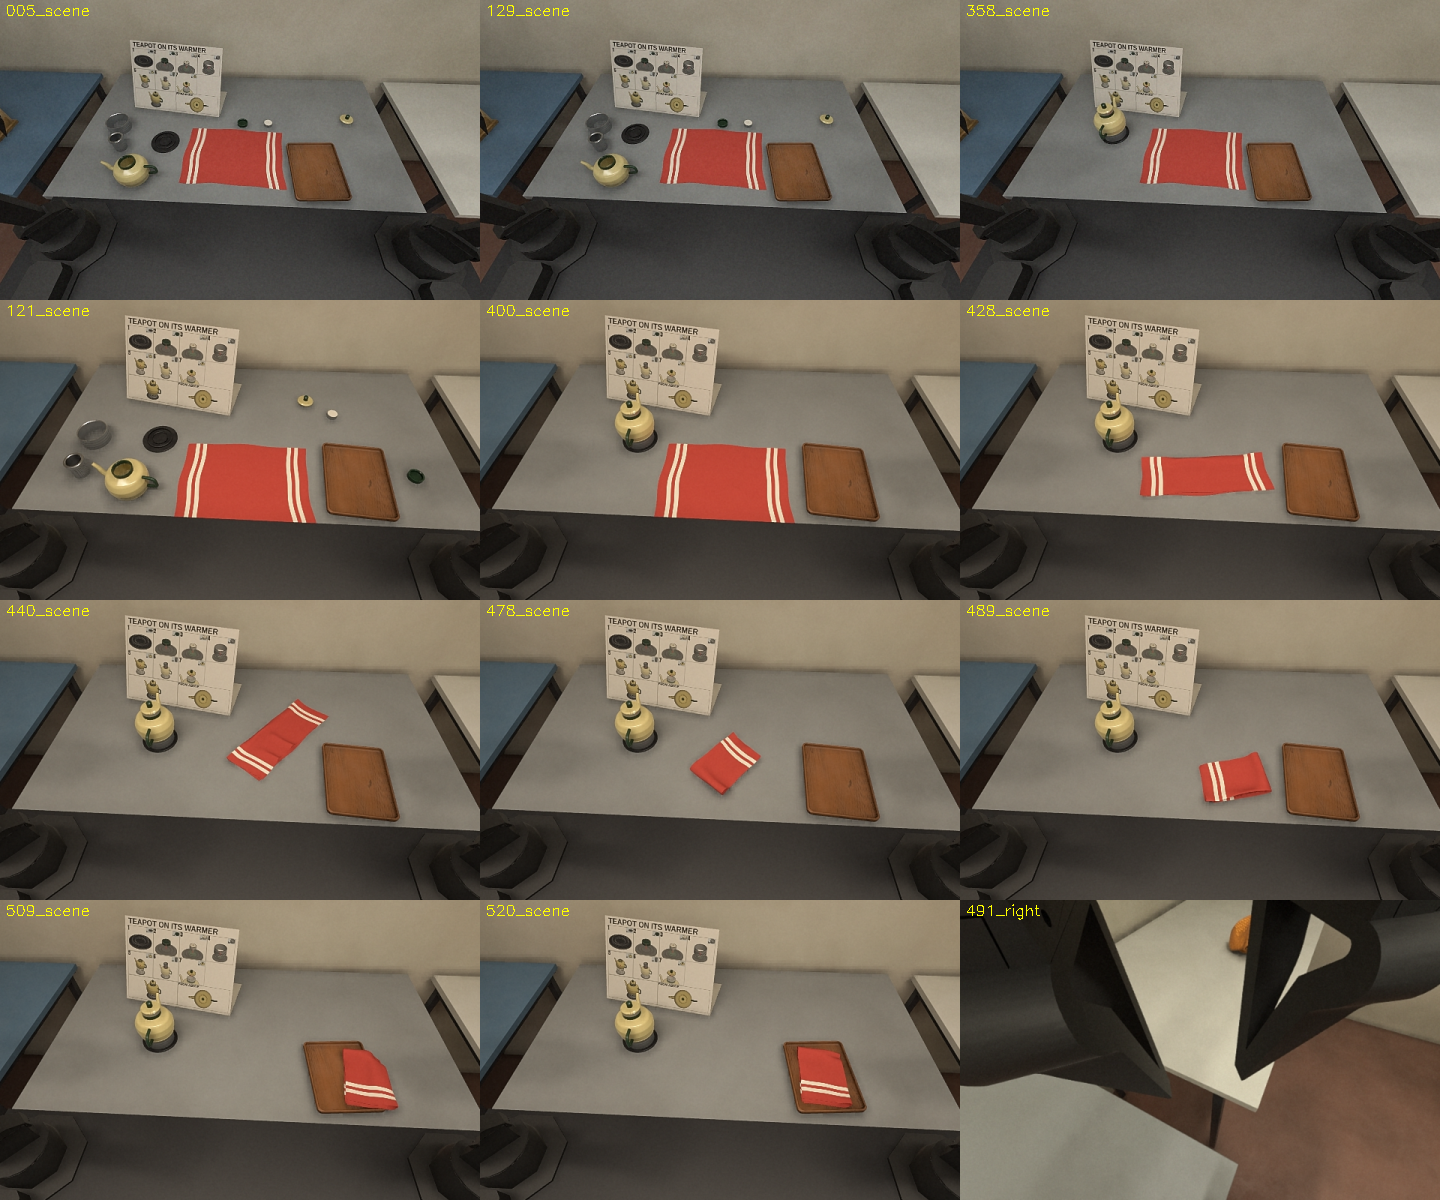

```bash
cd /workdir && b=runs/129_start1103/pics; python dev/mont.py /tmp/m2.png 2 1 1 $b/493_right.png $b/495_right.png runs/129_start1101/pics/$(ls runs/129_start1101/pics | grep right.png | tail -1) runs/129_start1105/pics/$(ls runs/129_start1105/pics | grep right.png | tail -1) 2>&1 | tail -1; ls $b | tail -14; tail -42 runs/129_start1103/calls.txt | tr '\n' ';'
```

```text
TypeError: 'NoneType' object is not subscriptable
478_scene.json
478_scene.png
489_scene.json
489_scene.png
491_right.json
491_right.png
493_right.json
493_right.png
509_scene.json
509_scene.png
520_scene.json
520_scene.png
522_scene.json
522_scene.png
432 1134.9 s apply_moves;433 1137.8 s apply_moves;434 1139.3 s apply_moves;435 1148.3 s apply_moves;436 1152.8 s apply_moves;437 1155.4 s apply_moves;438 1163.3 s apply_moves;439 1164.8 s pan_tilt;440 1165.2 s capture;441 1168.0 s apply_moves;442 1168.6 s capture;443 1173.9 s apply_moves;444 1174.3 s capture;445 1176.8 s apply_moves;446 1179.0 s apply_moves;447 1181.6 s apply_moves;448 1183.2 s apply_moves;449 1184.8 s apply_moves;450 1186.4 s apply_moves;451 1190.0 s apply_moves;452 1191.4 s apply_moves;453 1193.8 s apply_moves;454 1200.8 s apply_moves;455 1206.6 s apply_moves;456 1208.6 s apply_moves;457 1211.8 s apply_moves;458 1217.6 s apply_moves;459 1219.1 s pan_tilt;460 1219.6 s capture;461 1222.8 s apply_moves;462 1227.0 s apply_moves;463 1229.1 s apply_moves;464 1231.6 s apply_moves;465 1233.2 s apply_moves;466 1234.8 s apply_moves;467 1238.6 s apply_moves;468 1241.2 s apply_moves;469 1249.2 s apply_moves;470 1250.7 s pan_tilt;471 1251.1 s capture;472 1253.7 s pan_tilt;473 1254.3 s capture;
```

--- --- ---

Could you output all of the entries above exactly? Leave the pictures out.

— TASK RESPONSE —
```bash
cd /workdir && b=runs/129_start1103/pics; python dev/mont.py /tmp/m2.png 2 1 1 $b/493_right.png $b/495_right.png runs/129_start1101/pics/$(ls runs/129_start1101/pics | grep right.png | tail -1) runs/129_start1105/pics/$(ls runs/129_start1105/pics | grep right.png | tail -1) 2>&1 | tail -1; ls $b | tail -14; tail -42 runs/129_start1103/calls.txt | tr '\n' ';'
```

```text
TypeError: 'NoneType' object is not subscriptable
478_scene.json
478_scene.png
489_scene.json
489_scene.png
491_right.json
491_right.png
493_right.json
493_right.png
509_scene.json
509_scene.png
520_scene.json
520_scene.png
522_scene.json
522_scene.png
432 1134.9 s apply_moves;433 1137.8 s apply_moves;434 1139.3 s apply_moves;435 1148.3 s apply_moves;436 1152.8 s apply_moves;437 1155.4 s apply_moves;438 1163.3 s apply_moves;439 1164.8 s pan_tilt;440 1165.2 s capture;441 1168.0 s apply_moves;442 1168.6 s capture;443 1173.9 s apply_moves;444 1174.3 s capture;445 1176.8 s apply_moves;446 1179.0 s apply_moves;447 1181.6 s apply_moves;448 1183.2 s apply_moves;449 1184.8 s apply_moves;450 1186.4 s apply_moves;451 1190.0 s apply_moves;452 1191.4 s apply_moves;453 1193.8 s apply_moves;454 1200.8 s apply_moves;455 1206.6 s apply_moves;456 1208.6 s apply_moves;457 1211.8 s apply_moves;458 1217.6 s apply_moves;459 1219.1 s pan_tilt;460 1219.6 s capture;461 1222.8 s apply_moves;462 1227.0 s apply_moves;463 1229.1 s apply_moves;464 1231.6 s apply_moves;465 1233.2 s apply_moves;466 1234.8 s apply_moves;467 1238.6 s apply_moves;468 1241.2 s apply_moves;469 1249.2 s apply_moves;470 1250.7 s pan_tilt;471 1251.1 s capture;472 1253.7 s pan_tilt;473 1254.3 s capture;
```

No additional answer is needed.